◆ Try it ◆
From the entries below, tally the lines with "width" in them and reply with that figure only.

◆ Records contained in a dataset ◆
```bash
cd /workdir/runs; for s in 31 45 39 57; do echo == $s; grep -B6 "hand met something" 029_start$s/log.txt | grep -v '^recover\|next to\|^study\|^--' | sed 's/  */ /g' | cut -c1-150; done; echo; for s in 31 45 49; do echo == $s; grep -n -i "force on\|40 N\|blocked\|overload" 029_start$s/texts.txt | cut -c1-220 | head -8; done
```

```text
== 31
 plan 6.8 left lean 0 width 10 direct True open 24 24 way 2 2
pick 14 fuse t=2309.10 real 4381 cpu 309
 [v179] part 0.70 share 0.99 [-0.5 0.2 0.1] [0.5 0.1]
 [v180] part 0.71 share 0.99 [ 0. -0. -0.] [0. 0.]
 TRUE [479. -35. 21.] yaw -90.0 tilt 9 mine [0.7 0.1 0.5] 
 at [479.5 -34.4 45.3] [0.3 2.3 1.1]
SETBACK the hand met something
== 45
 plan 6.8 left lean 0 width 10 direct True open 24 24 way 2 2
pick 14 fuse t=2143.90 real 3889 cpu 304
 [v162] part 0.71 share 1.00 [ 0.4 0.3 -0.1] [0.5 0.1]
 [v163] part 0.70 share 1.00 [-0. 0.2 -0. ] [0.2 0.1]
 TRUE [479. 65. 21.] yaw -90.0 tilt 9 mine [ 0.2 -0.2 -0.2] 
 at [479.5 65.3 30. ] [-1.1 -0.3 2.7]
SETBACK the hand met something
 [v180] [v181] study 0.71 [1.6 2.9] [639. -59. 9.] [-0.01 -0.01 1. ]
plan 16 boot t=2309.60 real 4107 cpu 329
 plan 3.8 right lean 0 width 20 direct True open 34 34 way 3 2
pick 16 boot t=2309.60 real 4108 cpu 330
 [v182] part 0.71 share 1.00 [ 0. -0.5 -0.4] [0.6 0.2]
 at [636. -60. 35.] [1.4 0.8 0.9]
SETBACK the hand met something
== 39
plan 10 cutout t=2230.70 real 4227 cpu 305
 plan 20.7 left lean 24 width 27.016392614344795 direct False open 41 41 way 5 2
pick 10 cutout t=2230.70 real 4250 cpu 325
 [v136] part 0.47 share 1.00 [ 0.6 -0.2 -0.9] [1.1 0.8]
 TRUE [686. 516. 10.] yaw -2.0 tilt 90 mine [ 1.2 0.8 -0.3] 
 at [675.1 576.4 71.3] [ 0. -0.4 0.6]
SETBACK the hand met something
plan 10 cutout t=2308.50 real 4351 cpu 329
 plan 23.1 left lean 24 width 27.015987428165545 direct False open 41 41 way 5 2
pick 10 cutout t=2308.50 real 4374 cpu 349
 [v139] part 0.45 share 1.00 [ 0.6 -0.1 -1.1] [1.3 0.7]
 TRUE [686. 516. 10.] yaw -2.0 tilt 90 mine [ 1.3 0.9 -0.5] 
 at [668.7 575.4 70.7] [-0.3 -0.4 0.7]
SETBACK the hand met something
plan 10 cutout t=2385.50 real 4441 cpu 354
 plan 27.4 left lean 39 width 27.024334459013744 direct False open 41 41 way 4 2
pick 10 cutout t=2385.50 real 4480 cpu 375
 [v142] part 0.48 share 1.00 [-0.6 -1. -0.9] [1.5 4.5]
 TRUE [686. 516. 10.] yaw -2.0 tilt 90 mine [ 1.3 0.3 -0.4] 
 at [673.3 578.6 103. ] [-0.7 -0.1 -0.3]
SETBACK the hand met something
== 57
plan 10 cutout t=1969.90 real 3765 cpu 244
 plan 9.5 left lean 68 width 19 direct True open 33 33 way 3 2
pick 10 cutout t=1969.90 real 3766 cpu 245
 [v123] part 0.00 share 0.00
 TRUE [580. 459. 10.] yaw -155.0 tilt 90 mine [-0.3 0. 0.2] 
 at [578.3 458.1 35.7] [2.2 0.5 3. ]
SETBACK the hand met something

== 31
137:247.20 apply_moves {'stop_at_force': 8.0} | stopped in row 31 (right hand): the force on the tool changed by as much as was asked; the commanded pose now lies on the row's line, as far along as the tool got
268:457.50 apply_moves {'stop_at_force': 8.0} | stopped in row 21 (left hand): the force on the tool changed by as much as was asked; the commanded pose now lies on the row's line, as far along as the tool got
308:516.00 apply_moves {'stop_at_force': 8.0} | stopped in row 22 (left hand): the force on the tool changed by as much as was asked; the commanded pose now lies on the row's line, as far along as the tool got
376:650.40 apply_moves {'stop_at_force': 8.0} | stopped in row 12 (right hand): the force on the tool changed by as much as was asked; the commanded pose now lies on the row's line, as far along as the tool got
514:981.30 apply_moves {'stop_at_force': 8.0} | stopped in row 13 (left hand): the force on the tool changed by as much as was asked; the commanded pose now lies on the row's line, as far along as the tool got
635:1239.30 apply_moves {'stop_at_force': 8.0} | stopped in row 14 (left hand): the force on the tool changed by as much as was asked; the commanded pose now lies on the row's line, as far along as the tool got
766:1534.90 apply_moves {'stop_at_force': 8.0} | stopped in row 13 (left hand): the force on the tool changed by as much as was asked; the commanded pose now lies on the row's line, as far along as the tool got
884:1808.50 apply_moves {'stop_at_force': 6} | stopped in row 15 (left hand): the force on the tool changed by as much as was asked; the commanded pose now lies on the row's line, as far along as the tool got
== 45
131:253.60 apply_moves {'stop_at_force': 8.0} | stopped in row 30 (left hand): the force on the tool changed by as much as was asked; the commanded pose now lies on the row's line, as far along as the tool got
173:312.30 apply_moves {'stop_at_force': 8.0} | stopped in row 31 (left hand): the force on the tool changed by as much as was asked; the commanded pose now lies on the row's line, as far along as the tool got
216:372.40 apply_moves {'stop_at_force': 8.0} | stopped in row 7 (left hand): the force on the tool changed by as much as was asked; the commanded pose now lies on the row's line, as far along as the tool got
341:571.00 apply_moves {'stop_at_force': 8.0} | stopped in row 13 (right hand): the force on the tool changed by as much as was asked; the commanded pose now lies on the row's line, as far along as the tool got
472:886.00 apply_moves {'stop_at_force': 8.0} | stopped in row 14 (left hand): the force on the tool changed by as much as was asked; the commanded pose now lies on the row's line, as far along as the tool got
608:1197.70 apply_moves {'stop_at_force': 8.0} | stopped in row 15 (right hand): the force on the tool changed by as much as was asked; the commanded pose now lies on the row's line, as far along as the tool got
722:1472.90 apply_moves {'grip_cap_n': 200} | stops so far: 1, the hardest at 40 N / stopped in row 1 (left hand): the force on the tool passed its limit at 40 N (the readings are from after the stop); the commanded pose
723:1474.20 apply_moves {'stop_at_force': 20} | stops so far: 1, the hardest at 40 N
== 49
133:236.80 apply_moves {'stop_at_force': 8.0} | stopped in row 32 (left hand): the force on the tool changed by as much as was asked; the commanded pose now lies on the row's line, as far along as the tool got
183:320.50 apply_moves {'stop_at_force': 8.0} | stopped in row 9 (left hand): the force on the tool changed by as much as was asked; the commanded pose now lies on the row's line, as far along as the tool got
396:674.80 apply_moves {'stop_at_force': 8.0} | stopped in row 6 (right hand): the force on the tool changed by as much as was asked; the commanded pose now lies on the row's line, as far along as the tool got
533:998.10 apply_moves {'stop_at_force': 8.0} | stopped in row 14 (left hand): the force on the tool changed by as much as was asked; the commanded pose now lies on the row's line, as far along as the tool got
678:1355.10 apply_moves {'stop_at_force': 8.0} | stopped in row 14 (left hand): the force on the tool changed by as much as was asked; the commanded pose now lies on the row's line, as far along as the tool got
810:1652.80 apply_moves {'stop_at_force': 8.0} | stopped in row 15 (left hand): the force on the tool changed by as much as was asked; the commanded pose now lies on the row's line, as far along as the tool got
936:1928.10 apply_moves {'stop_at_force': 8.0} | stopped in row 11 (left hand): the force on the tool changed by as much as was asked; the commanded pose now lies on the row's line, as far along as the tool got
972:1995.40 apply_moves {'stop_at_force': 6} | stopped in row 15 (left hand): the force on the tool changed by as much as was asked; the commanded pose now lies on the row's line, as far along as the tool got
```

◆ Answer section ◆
7